16.01.2015 München, Strom

Pianos

Wohl kaum eine Band hat letztes Jahr eine derartige Abkehr von ihrem bisherigen Sound gewagt wie PIANOS BECOME THE TEETH: Während bisher schneller Screamo in langen Songs dominierte, wagte der Fünfer aus Baltimore auf „Keep You“ einen vollständigen Verzicht auf Geschrei, kürzte die Songs und fühlt sich nun im Indie-Rock absolut wohl – ohne dabei auch nur im Ansatz an Intensität einzubüßen. Während der letzte Besuch der Band in München vor drei Jahren noch in einem randvollen Sunny Red stattfand, ist der Schauplatz im Januar 2015 das deutlich größere, in der Mitte abgehängte Strom – welches sich im Laufe des Abends ebenfalls mehr als ansehnlich füllt.

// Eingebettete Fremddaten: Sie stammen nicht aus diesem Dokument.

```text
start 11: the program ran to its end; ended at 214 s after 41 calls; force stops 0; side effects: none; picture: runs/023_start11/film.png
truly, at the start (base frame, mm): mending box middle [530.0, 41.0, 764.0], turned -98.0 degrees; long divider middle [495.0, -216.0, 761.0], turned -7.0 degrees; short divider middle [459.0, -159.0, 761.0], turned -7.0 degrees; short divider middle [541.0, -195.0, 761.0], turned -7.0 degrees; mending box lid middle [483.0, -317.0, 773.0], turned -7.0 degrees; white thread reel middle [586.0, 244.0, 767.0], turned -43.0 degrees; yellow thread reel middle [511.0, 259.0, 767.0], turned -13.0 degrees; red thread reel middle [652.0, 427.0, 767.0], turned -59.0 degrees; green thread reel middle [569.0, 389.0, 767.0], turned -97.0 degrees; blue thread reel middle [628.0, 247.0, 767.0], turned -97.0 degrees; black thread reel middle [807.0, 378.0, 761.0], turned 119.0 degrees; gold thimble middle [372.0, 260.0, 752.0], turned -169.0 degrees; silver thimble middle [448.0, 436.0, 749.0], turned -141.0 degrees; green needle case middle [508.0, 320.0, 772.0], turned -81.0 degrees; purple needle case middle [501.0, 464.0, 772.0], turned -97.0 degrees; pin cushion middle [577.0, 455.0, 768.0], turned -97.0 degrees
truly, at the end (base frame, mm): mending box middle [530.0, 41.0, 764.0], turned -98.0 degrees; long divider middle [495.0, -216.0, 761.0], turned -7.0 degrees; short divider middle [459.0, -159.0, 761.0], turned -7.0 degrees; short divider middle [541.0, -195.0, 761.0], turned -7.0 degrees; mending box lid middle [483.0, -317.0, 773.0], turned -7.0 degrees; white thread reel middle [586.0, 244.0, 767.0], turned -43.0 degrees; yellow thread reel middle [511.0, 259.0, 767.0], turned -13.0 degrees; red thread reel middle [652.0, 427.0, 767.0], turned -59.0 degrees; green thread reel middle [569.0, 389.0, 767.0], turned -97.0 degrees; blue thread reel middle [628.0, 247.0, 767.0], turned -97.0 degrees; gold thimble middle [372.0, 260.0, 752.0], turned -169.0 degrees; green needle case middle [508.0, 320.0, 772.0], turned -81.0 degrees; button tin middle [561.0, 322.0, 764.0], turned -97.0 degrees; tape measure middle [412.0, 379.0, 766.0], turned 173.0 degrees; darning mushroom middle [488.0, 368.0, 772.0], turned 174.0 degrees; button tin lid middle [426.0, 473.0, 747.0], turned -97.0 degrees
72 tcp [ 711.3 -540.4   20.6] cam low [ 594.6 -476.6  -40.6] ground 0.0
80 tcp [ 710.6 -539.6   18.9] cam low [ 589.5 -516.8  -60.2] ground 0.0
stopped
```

New NativeDen Anfang machen um 21.00 Uhr NEW NATIVE aus Wien – was insofern ärgerlich ist, da der offizielle Beginn um 21.30 Uhr angekündigt war. Die vier Jungs lassen sich davon allerdings nicht beeindrucken und bieten in ihrem kurzen Auftritt eine Mischung aus 90er-Jahre-Emo und College Rock mit Shoegaze-Einflüssen. Leider geht der Musik im Livegewand der räumliche Klang etwas ab, der der Musik auf ihrer Debüt-EP „Twisting“ einen ganz eigenen Charme verleiht. Neben drei Songs von dieser EP spielen NEW NATIVE drei neue Songs, welche etwas straighter nach vorne gehen. Das Publikum – welches in der ersten Reihe von Freunden der Band dominiert wird – applaudiert wohlwollend und freut sich über einen stimmigen Start in den Abend. Die Souveränität, mit der NEW NATIVE hier auftreten, weiß zu überzeugen, besonders wenn man sich noch sehr junge Alter der Bandmitglieder vor Augen führt. Die Band aus Wien wird in Zukunft definitiv von sich hören lassen.

Setlist NEW NATIVE:
1. Walls
2. Coughing Ashes
3. Wallow
4-6: Neue Songs
7. Twisting

Silver Snakes

Nach einem beeindruckend schnellen Umbau, erlischt um kurz nach 21.30 bereits wieder das Licht und SILVER SNAKES beginnen ihr Set. Der Kontrast zu den vorangehenden New Native könnte kaum größer sein: Lederjacke, Bärte, breitbeiniges Posen und fetter, straighter Rock hämmern wuchtig aus den Boxen. Während die Abmischung zunächst noch ein wenig zu basslastig ist, bessert sich der Sound im Laufe des halbstündigen Sets merklich. Das Publikum ist von der ersten Sekunde an dabei, fleißig den Kopf im Takt zu schütteln. Dass in den geradlinigen Rock der Band aus Los Angeles auch immer wieder dreckige Grunge-Einflüsse sowie an Stoner-Rock erinnernde Gitarrenläufe ihren Eingang finden, macht die Show packend und kurzweilig. Beim vorletzten Song lassen die anderen Bandmitglieder Sänger und Gitarristen Alex Estrada zunächst alleine auf der Bühne zurück, bis sich dieser immer weiter in eine gefühlvolle Gitarrenmelodie hineinsteigert und in einer Klimax von den übrigen Bandmitgliedern wieder eingesammelt wird. Von kleinen Problemen mit dem zweiten Mikrophon abgesehen und mit der Feststellung, dass Alex‘ Geschrei wesentlich besser klingt als sein Gesang, wissen SILVER SNAKES mit ihrem ersten Auftritt in München durchaus zu überzeugen.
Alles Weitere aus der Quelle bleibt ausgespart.